Zweites Abenteuer. Von Siegfrieden

Von Siegfrieden.

20

Da wuchs im Niederlande | eines edeln Königs Kind,

Siegmund hieß sein Vater, | die Mutter Siegelind,

In einer mächtgen Veste, | weithin wohlbekannt,

Unten am Rheine, | Xanten war sie genannt.

21

Ich sag euch von dem Degen, | wie so schön er ward.

Er war vor allen Schanden | immer wohl bewahrt.

Stark und hohes Namens | ward bald der kühne Mann:

Hei! was er großer Ehren | auf dieser Erde gewann!

22

Siegfried ward geheißen | der edle Degen gut.

Er erprobte viel der Recken | in hochbeherztem Muth.

Seine Stärke führt' ihn | in manches fremde Land: Hei! was er schneller Degen | bei den Burgunden fand!

23

Bevor der kühne Degen | voll erwuchs zum Mann,

Da hatt er solche Wunder | mit seiner Hand gethan,

Davon man immer wieder | singen mag und sagen;

Wir müßen viel verschweigen | von ihm in heutigen Tagen.

24

In seinen besten Zeiten, | bei seinen jungen Tagen

Mochte man viel Wunder | von Siegfrieden sagen,

Wie Ehr an ihm erblühte | und wie schön er war zu schaun:

Drum dachten sein in Minne | viel der waidlichen Fraun.

25

Man erzog ihn mit dem Fleiße, | wie ihm geziemend war;

Was ihm Zucht und Sitte | der eigne Sinn gebar!

Das ward noch eine Zierde | für seines Vaters Land,

Daß man zu allen Dingen | ihn so recht herrlich fand.

26

Er war nun so erwachsen, | mit an den Hof zu gehn.

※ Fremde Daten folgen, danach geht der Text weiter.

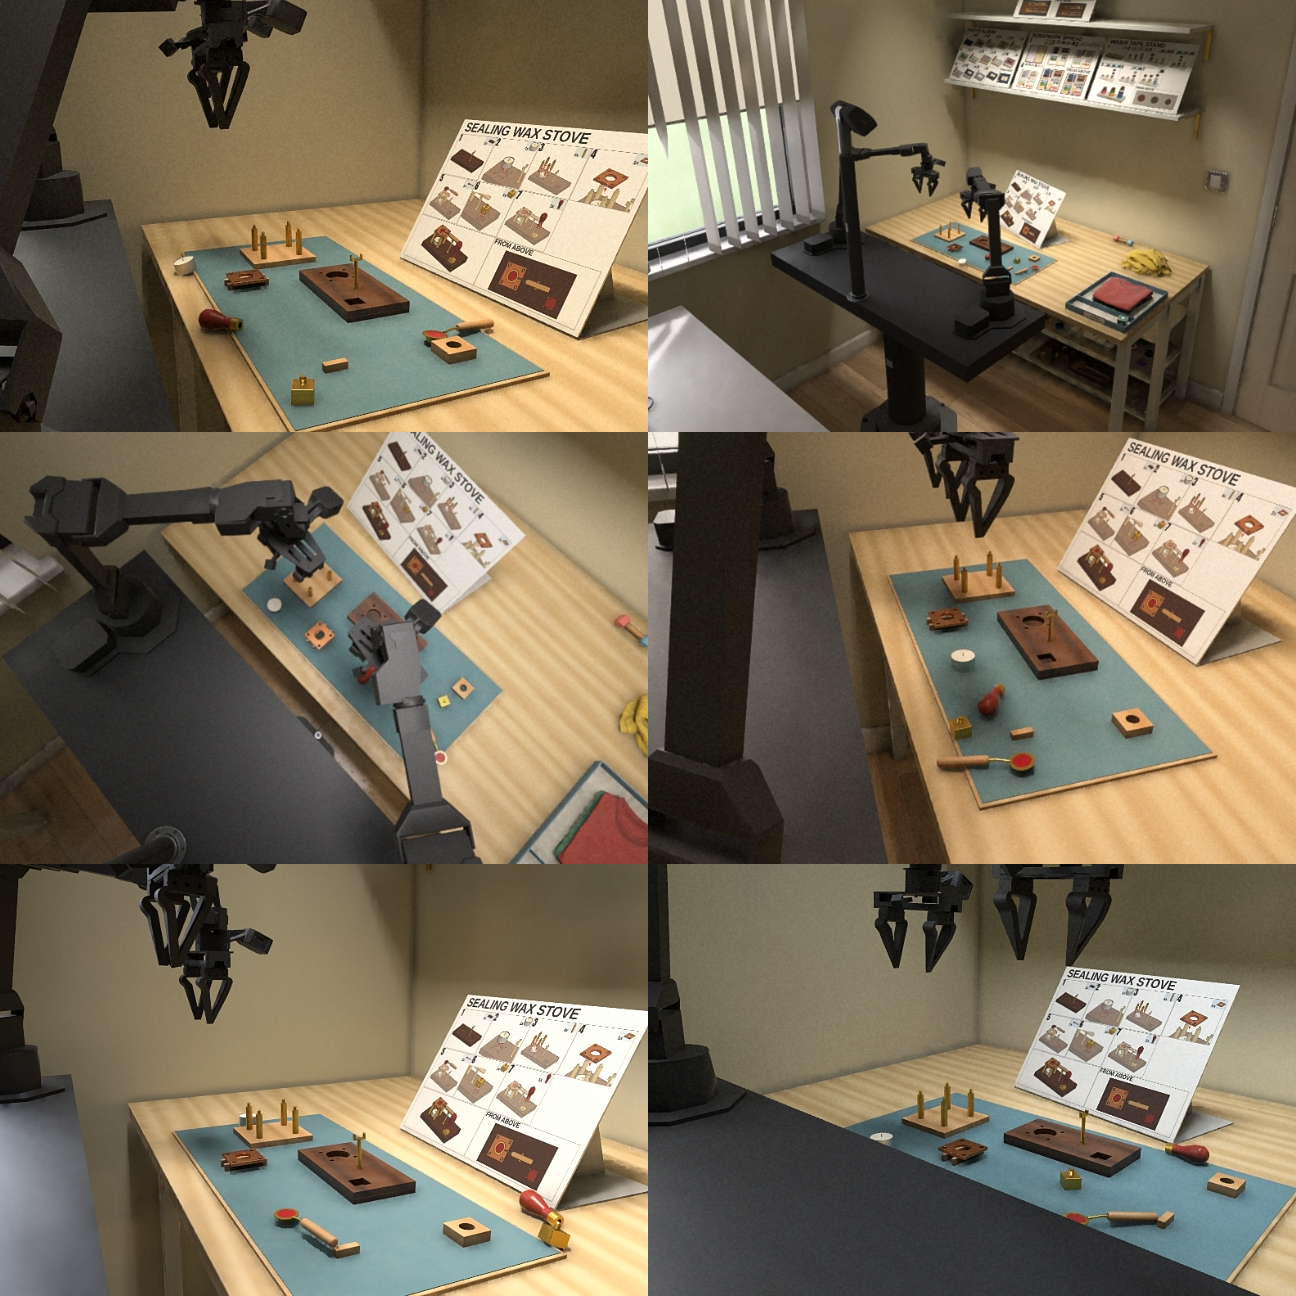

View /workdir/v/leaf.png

Die Leute sahn ihn gerne; | viel Fraun und Mädchen schön

Wünschten wohl, er käme | dahin doch immerdar;

Hold waren ihm gar viele, | des ward der Degen wohl gewahr.

27

Selten ohne Hüter | man reiten ließ das Kind.

Mit Kleidern hieß ihn zieren | seine Mutter Siegelind;

Auch pflegten sein die Weisen, | denen Ehre war bekannt:

Drum möcht er wohl gewinnen | so die Leute wie das Land,

28

Nun war er in der Stärke, | daß er wohl Waffen trug:

Wes er dazu bedurfte, | des gab man ihm genug.

Schon sann er zu werben | um manches schöne Kind;

Die hätten wohl mit Ehren | den schönen Siegfried geminnt.

29

Da ließ sein Vater Siegmund | kund thun seinem Lehn,

Mit lieben Freunden woll er | ein Hofgelag begehn.

Da brachte man die Märe | in andrer Könge Land.

Den Heimischen und Gästen | gab er Ross und Gewand.

30

Wen man finden mochte, | der nach der Eltern Art

Ritter werden sollte, | die edeln Knappen zart

Lud man nach dem Lande | zu der Lustbarkeit,

Wo sie das Schwert empfiengen | mit Siegfried zu gleicher Zeit.

31

Man mochte Wunder sagen | von dem Hofgelag.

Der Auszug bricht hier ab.